Request PDF | Histopathology of Carotid Atherosclerotic Disease | Stroke is the third leading cause of death in the United States, constituting approximately 700,000 cases each year, of which 01/06/2014Β Β· Objectives The goal of this study was to investigate carotid plaque characteristics in symptomatic versus asymptomatic patients with the use of nonocclusive optical coherence tomography (OCT). Background The identification of asymptomatic patients with carotid disease who are at risk of stroke remains a challenge.
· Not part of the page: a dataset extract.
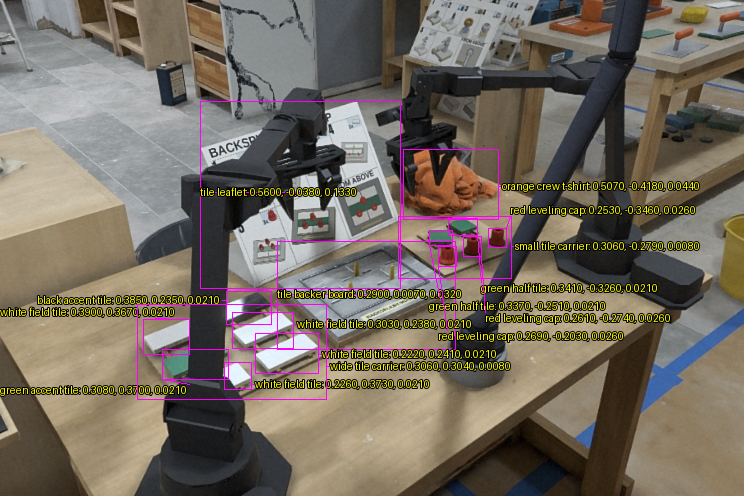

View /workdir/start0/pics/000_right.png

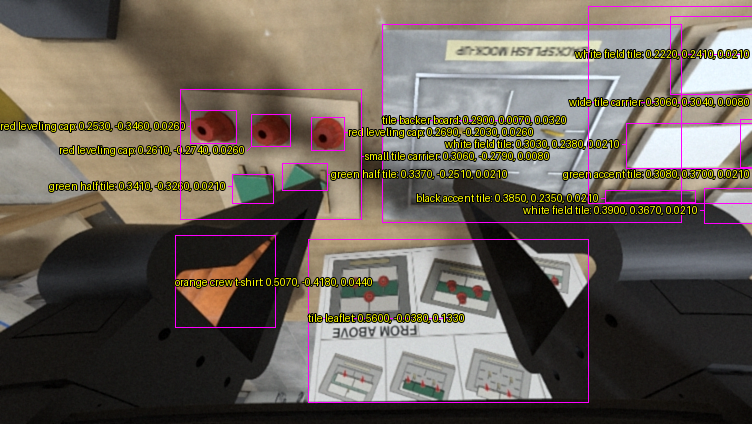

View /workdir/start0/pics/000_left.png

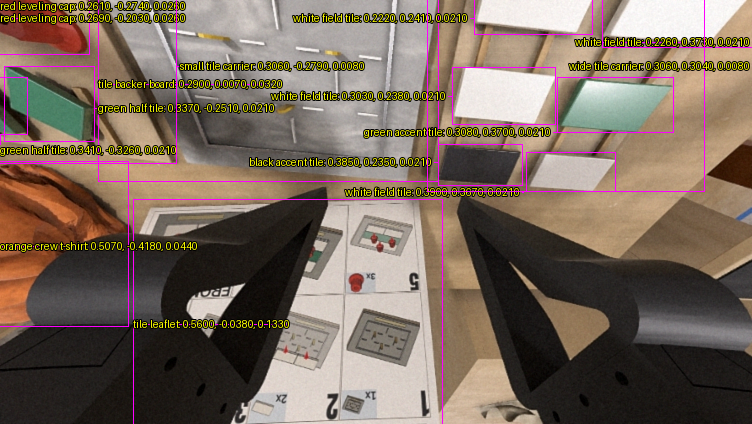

There is an increasing awareness that plaque characteristics may best …

Noels Schulzzi

12/02/2011Β Β· Cerebrovascular disease remains a leading cause of morbidity, mortality, and health care expenditure in the United States. Approximately 80% of strokes are ischemic in origin, with 20% to 25% due to atherosclerotic disease of the carotid artery. It is well established that untreated, symptomatic carotid stenosis confers a 25% risk of stroke within 2 years, and that asymptomatic carotid Carotid Artery Disease Clinical Trials. A listing of Carotid Artery Disease medical research trials actively recruiting patient volunteers. Search for closest city to find more detailed information on a …

Jason Statham

27 Feb 2015 ... Fibromuscular Dysplasia: Renewed Awareness and New Insights Regarding an Orphan Disease ... nearly 80 years ago, there is still astonishingly little awareness about fibromuscular dysplasia (FMD) within the medical community. ... The renal and extracranial carotid and vertebral arteries are most commonly affected, but FMD can be found in most ... The S curve: A novel morphological finding in the internal carotid artery in patients with fibromuscular dysplasia.

Jessica Kolhmann

Management of atherosclerotic carotid artery disease: Clinical practice guidelines of the Society treatment of carotid artery stenosis in the two clinical disease (CHD) or symptomatic atherosclerotic disease and LDL-C of 70 mg/dL for very high-risk persons with multiple risk factors.